White House insiders say Bush is growing increasingly bitter over mounting opposition to his war in Iraq. Polls show a vast majority of Americans now believe the war was a mistake and most doubt the President's honesty.
"Who gives a flying fuck what the polls say," he screamed at a recent strategy meeting. "I'm the President and I'll do whatever I goddamned please. They don't know shit."
Bush, while setting up for a photo op for signing the recent CAFTA bill, flipped an extended middle finger to reporters. Aides say the President often "flips the bird" to show his displeasure and tells aides who disagree with him to "go to hell" or to "go fuck yourself." His habit of giving people the finger goes back to his days as Texas governor, aides admit, and videos of him doing so before press conferences were widely circulated among TV stations during those days.
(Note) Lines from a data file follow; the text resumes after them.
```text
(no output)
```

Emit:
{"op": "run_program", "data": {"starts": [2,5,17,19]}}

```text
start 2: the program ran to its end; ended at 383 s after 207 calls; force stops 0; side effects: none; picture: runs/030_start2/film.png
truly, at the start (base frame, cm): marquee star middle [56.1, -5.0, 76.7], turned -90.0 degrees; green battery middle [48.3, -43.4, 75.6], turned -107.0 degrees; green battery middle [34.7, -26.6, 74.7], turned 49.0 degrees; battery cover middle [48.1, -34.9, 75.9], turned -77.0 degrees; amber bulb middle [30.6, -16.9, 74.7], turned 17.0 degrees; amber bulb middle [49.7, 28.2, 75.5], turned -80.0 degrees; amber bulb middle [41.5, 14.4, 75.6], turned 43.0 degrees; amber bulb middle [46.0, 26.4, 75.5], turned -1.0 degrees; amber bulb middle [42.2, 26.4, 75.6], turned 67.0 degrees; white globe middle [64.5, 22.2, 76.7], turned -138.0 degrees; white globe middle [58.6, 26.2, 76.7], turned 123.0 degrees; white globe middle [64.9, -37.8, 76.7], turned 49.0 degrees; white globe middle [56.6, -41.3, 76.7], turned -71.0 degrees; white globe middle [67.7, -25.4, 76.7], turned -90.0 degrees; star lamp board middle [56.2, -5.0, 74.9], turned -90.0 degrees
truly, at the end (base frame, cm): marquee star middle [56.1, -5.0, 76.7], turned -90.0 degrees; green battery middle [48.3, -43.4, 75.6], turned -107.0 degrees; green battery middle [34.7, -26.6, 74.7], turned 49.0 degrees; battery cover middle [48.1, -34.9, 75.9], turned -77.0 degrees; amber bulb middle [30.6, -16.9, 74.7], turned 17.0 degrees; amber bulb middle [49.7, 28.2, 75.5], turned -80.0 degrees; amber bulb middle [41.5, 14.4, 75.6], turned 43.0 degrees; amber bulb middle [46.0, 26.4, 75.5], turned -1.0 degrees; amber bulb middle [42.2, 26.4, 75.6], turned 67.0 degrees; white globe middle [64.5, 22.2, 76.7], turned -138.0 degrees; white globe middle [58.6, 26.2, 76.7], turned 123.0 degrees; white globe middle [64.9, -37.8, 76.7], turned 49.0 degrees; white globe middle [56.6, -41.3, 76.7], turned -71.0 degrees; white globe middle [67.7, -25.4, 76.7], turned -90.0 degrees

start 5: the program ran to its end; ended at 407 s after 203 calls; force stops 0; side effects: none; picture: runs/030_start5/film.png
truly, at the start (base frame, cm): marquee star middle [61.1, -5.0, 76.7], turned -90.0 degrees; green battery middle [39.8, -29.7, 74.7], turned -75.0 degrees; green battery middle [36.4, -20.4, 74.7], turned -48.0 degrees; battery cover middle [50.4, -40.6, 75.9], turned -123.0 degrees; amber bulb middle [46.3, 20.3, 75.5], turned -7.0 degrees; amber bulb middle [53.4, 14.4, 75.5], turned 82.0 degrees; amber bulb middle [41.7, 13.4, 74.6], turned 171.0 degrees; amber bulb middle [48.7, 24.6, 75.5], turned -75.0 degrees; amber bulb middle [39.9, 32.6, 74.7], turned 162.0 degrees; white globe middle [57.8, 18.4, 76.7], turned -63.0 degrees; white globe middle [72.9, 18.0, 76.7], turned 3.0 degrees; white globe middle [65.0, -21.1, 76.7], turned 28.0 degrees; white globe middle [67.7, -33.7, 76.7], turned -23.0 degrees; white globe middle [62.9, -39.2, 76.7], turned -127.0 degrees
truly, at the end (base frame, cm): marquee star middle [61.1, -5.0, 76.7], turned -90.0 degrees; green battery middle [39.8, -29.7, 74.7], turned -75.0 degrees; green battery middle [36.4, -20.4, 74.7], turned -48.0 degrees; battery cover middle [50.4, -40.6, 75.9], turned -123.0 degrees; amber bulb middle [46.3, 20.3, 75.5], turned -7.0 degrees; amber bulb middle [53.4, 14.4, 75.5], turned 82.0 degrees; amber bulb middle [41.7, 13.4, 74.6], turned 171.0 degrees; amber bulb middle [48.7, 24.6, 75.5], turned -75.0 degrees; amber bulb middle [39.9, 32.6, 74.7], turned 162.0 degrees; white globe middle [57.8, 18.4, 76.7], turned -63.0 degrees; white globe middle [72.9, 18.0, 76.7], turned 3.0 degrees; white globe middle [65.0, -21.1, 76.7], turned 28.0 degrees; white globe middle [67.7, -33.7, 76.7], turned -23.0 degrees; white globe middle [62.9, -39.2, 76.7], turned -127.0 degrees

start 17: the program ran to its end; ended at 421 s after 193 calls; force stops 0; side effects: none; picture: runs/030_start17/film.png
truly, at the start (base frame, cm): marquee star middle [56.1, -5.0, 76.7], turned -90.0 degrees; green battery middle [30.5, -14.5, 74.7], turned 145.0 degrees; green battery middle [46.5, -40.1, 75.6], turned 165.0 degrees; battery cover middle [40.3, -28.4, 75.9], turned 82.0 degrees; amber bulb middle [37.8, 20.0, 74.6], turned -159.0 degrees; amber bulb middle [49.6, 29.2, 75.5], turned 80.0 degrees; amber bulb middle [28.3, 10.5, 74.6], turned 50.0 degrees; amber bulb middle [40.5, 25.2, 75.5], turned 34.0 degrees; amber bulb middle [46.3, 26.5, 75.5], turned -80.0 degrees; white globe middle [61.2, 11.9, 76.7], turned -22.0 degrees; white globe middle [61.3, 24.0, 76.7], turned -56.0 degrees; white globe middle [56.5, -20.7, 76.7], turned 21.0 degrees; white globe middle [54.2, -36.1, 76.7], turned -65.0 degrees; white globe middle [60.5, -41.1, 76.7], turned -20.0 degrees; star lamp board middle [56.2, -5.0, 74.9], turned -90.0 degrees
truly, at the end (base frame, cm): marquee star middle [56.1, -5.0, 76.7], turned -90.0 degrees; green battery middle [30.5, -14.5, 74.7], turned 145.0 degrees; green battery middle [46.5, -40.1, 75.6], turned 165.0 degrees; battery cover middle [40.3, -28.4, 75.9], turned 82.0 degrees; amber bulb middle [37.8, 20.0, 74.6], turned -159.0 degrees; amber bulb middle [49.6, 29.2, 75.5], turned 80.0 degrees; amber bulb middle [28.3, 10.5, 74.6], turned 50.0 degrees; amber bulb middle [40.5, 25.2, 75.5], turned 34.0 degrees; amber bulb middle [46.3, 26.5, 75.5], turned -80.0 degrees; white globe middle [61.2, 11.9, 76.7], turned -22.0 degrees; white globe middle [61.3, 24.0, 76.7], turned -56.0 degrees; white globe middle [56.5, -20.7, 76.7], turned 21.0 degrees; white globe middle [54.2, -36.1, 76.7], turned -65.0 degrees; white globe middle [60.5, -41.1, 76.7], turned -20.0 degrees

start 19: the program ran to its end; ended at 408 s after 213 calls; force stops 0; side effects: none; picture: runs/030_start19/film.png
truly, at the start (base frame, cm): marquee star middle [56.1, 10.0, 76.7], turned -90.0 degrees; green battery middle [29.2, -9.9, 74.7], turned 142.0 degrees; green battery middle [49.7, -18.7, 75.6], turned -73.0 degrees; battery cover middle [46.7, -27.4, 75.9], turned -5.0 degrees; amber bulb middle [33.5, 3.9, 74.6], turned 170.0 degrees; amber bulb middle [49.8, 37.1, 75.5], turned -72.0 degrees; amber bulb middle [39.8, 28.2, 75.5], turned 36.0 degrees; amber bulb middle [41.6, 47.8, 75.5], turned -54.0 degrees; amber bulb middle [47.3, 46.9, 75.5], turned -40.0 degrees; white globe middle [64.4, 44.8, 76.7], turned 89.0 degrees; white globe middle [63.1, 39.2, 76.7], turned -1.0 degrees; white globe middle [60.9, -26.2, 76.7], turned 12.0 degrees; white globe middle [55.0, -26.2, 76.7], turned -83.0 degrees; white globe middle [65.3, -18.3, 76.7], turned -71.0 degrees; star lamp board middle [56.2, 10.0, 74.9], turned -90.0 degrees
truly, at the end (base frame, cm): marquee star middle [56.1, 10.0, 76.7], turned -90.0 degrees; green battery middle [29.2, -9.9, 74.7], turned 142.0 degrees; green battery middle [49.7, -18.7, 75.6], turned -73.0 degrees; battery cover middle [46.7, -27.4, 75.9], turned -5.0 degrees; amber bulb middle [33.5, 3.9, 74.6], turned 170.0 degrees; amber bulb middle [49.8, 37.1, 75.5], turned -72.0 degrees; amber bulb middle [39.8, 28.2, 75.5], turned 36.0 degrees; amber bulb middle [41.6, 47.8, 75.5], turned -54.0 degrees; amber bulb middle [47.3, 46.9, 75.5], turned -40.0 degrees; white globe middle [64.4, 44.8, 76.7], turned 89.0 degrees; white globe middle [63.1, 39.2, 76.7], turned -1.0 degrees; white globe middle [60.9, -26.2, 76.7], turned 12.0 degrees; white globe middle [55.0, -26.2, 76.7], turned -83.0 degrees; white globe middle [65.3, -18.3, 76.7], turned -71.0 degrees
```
A recent video showing him shooting the finger to reporters while walking also recently surfaced.
Bush's behavior, according to prominent Washington psychiatrist, Dr. Justin Frank, author of "Bush on the Couch: Inside the Mind of the President," is all too typical of an alcohol-abusing bully who is ruled by fear.
* * *
Dr. Frank, in his book, speculates that Bush, an alcoholic who brags that he gave up booze without help from groups like Alcoholics Anonymous, may be drinking again.
"Two questions that the press seems particularly determined to ignore have hung silently in the air since before Bush took office," Dr. Frank says. "Is he still drinking? And if not, is he impaired by all the years he did spend drinking? Both questions need to be addressed in any serious assessment of his psychological state."
Last year, Capitol Hill Blue learned the White House physician prescribed anti-depressant drugs for the President to control what aides called "violent mood swings." As Dr. Frank also notes: "In writing about Bush's halting appearance in a press conference just before the start of the Iraq War, Washington Post media critic Tom Shales speculated that `the president may have been ever so slightly medicated.'"
Dr. Frank explains Bush's behavior as all-to-typical of an alcoholic who is still in denial:
"The pattern of blame and denial, which recovering alcoholics work so hard to break, seems to be ingrained in the alcoholic personality; it's rarely limited to his or her drinking," he says. "The habit of placing blame and denying responsibility is so prevalent in George W. Bush's personal history that it is apparently triggered by even the mildest threat."
I remember Bill Clinton discussing a book on adult children of alcoholics. He admitted that he recognized many of the traits in himself and his brother. Among them and a desire to always please.
Perhaps this explains why Bush refuses to learn from past presidents. Kennedy took full responsibility for the Bay of Pigs and his approval ratings went up. Truman and Nixon suffered from a war with no end in sight. If the republicans in Cingress gave a shit about the country, they would begin impeachment hearings now. His psycholocal state must be at a crisis point now.